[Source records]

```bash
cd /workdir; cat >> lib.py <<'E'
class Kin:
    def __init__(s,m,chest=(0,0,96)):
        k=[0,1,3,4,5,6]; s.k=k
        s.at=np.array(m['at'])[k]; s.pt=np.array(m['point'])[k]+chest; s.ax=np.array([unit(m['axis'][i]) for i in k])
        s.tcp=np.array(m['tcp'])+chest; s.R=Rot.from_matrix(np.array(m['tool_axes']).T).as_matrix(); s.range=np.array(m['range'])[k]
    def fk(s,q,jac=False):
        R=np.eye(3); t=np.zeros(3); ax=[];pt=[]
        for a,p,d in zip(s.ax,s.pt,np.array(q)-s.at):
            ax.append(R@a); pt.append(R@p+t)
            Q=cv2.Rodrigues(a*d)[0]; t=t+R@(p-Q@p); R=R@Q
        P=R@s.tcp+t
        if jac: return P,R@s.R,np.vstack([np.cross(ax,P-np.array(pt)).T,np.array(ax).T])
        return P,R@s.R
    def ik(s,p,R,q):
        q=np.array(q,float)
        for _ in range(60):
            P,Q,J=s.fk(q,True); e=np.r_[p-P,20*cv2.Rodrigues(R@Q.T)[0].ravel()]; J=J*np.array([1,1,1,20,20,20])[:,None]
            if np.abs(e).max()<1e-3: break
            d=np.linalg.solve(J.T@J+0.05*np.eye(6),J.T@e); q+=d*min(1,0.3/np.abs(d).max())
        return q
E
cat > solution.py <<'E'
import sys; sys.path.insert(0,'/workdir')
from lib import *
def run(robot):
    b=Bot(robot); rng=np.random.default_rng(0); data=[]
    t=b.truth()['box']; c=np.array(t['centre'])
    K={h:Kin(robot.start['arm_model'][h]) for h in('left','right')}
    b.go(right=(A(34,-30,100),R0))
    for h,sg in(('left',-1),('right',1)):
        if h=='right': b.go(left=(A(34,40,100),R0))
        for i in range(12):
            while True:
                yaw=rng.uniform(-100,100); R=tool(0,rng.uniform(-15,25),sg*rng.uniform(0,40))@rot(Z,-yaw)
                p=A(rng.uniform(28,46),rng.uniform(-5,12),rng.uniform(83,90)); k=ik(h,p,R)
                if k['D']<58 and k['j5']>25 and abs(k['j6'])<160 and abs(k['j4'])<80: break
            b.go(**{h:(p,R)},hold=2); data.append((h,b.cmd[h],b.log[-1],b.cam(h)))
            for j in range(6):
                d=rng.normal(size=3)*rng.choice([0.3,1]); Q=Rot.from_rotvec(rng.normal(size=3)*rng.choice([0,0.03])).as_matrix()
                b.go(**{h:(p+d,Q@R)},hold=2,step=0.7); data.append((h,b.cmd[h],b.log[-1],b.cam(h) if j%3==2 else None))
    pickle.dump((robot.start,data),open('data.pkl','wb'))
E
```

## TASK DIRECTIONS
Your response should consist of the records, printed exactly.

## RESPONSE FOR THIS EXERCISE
```bash
cd /workdir; cat >> lib.py <<'E'
class Kin:
    def __init__(s,m,chest=(0,0,96)):
        k=[0,1,3,4,5,6]; s.k=k
        s.at=np.array(m['at'])[k]; s.pt=np.array(m['point'])[k]+chest; s.ax=np.array([unit(m['axis'][i]) for i in k])
        s.tcp=np.array(m['tcp'])+chest; s.R=Rot.from_matrix(np.array(m['tool_axes']).T).as_matrix(); s.range=np.array(m['range'])[k]
    def fk(s,q,jac=False):
        R=np.eye(3); t=np.zeros(3); ax=[];pt=[]
        for a,p,d in zip(s.ax,s.pt,np.array(q)-s.at):
            ax.append(R@a); pt.append(R@p+t)
            Q=cv2.Rodrigues(a*d)[0]; t=t+R@(p-Q@p); R=R@Q
        P=R@s.tcp+t
        if jac: return P,R@s.R,np.vstack([np.cross(ax,P-np.array(pt)).T,np.array(ax).T])
        return P,R@s.R
    def ik(s,p,R,q):
        q=np.array(q,float)
        for _ in range(60):
            P,Q,J=s.fk(q,True); e=np.r_[p-P,20*cv2.Rodrigues(R@Q.T)[0].ravel()]; J=J*np.array([1,1,1,20,20,20])[:,None]
            if np.abs(e).max()<1e-3: break
            d=np.linalg.solve(J.T@J+0.05*np.eye(6),J.T@e); q+=d*min(1,0.3/np.abs(d).max())
        return q
E
cat > solution.py <<'E'
import sys; sys.path.insert(0,'/workdir')
from lib import *
def run(robot):
    b=Bot(robot); rng=np.random.default_rng(0); data=[]
    t=b.truth()['box']; c=np.array(t['centre'])
    K={h:Kin(robot.start['arm_model'][h]) for h in('left','right')}
    b.go(right=(A(34,-30,100),R0))
    for h,sg in(('left',-1),('right',1)):
        if h=='right': b.go(left=(A(34,40,100),R0))
        for i in range(12):
            while True:
                yaw=rng.uniform(-100,100); R=tool(0,rng.uniform(-15,25),sg*rng.uniform(0,40))@rot(Z,-yaw)
                p=A(rng.uniform(28,46),rng.uniform(-5,12),rng.uniform(83,90)); k=ik(h,p,R)
                if k['D']<58 and k['j5']>25 and abs(k['j6'])<160 and abs(k['j4'])<80: break
            b.go(**{h:(p,R)},hold=2); data.append((h,b.cmd[h],b.log[-1],b.cam(h)))
            for j in range(6):
                d=rng.normal(size=3)*rng.choice([0.3,1]); Q=Rot.from_rotvec(rng.normal(size=3)*rng.choice([0,0.03])).as_matrix()
                b.go(**{h:(p+d,Q@R)},hold=2,step=0.7); data.append((h,b.cmd[h],b.log[-1],b.cam(h) if j%3==2 else None))
    pickle.dump((robot.start,data),open('data.pkl','wb'))
E
```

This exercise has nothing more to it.